Something else can be done on the router table to end up the exact width as the croze, ensuring a watertight fit. The inside of the barrel head should be toasted and charred as needed to match the rest of the barrel. This can be done over an open fire.
With the barrel heads made and toasted or charred, the hoops are removed from one end of the barrel, and the director is tapped lightly into place. The rings that will be part of the wooden barrel are then installed on that end, hammering them into place. New rings and bands are pressed into place in commercial operations with a vast, custom-built press.
Compared to all the precision that goes into the making of the barrel, the hoops have more leeway in their cutting and manufacture than anything else. If a ring is 1/8″ too long, it won’t affect the function of the barrel. It will just need to be pounded a bit farther down the barrel.

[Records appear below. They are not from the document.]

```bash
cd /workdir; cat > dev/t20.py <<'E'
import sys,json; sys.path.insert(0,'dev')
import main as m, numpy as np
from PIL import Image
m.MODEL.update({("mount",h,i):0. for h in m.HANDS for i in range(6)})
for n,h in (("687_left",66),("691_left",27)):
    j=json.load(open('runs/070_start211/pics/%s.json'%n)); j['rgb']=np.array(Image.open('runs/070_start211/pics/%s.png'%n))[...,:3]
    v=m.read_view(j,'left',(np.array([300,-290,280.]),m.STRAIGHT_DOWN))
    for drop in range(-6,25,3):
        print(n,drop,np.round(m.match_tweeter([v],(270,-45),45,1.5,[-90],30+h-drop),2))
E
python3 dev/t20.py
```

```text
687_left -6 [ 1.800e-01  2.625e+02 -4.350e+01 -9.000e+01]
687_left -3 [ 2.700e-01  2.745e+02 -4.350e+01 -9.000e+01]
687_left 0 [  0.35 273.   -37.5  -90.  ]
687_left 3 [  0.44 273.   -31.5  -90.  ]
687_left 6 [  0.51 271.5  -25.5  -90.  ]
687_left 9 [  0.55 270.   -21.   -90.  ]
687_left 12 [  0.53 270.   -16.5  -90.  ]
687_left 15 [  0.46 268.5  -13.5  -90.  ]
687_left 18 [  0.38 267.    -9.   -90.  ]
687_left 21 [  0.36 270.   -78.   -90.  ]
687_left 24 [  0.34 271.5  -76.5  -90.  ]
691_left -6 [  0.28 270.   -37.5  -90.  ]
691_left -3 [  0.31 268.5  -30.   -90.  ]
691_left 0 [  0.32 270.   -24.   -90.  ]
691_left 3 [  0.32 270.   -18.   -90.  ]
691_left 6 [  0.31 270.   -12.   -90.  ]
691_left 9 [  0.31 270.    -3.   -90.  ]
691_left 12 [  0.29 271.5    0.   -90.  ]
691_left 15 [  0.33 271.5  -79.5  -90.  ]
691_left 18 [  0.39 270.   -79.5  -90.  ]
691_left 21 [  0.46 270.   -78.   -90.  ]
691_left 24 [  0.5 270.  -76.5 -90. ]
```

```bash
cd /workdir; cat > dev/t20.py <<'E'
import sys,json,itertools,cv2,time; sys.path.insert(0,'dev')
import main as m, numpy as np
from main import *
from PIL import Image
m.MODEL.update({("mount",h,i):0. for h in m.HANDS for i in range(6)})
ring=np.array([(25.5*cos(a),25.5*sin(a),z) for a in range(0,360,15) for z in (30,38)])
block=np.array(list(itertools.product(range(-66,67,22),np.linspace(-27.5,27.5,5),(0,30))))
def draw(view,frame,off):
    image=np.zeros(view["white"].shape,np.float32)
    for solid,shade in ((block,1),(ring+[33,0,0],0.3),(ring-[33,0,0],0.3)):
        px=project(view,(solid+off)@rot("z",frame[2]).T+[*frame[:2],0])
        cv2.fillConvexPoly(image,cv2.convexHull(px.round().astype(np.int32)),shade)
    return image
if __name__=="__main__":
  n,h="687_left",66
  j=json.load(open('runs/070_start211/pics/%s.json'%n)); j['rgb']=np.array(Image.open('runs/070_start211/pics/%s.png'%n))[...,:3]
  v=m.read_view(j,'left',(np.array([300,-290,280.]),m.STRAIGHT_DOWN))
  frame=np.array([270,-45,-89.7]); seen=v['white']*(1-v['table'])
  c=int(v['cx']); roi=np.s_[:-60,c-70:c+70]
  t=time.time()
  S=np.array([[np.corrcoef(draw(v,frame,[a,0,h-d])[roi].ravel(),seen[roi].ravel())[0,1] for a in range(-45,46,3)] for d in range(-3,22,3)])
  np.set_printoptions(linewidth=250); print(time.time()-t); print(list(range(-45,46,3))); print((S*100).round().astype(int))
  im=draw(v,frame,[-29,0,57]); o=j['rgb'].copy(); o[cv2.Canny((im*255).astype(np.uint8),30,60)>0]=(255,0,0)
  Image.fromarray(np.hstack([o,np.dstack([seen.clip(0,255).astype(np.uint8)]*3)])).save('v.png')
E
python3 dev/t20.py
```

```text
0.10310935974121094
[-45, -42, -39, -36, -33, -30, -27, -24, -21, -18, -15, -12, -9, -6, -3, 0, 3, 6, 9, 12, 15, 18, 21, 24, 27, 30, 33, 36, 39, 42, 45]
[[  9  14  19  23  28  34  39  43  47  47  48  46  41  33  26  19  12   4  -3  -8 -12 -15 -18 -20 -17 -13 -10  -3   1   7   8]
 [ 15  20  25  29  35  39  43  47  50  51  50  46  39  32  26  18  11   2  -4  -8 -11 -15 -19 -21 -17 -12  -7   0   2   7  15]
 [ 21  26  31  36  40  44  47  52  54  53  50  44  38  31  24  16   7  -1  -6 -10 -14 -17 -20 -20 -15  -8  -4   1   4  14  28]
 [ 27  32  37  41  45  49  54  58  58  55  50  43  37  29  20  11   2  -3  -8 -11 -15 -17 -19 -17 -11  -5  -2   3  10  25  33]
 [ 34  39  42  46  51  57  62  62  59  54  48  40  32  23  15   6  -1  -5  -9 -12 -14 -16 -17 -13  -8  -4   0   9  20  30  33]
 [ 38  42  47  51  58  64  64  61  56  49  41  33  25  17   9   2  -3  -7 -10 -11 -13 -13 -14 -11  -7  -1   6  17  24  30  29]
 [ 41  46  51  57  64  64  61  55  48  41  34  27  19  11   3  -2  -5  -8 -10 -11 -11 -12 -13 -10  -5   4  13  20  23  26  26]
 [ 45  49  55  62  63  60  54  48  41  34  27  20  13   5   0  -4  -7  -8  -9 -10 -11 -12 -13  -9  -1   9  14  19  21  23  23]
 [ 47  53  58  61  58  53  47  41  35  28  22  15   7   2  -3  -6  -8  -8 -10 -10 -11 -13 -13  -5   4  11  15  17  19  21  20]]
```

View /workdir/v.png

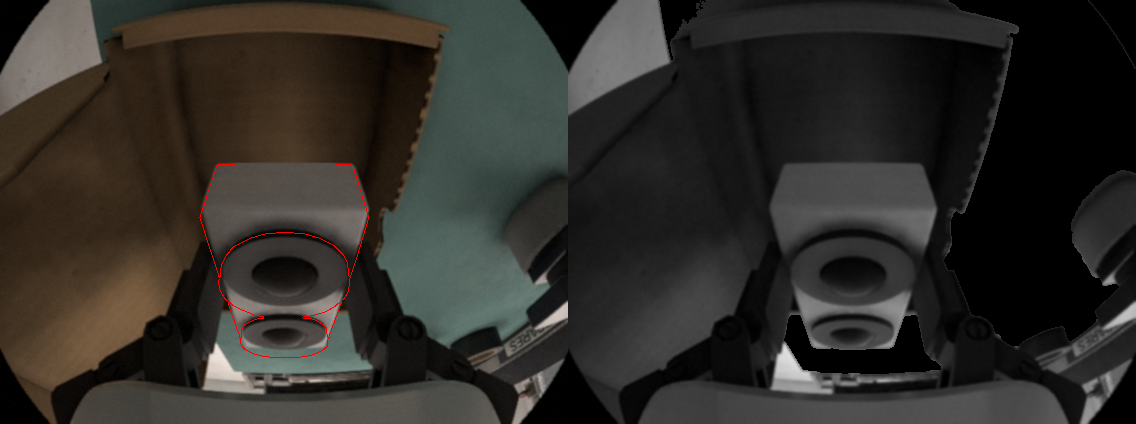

Nevertheless, commercial cooperies use as much precision in making their new hoops and barrels as anything else to have a consistent appearance. Once the new hoops, rings, and barrels are in place, tacks are driven through them to help keep the barrels behind them from slipping.
The hoop is a band of steel strapping. The edges must be deburred or slightly rounded to make them safe for handling. Four holes are drilled in the strap, one pair at each end. Then the belt is bent.
This bend can be done by hammering and bending temporary hoops over a round arbor (or round pipe held in the shape of a vice) or by turning with a roller bender. The holes are used for riveting the ends of the hoops together with hammered rivets (not pop rivets).
With the new hoops installed, the oak barrel is ready for the final step in the process. A 1-7/8″ to 2″ bunghole is filled in the side of the French and American oak bottom, barrels, and barrel heads.
This differs from plastic or metal barrels, which typically have a bunghole in the head.
The bung hole is seared into French and American oak barrels and barrel bottom with a hot iron, sealing the end grain in the wood so that the contents won’t soak.
The finished barrel needs to have some water put into it to test it for integrity. If not filled immediately with spirits, some water should be kept inside to prevent the wood from drying out.
If the wood were to dry out, it would shrink, possibly resulting in a leaky barrel. However, if that were to happen, the problem could be solved by filling the barrel with water and allowing the wood to soak up the water and swell.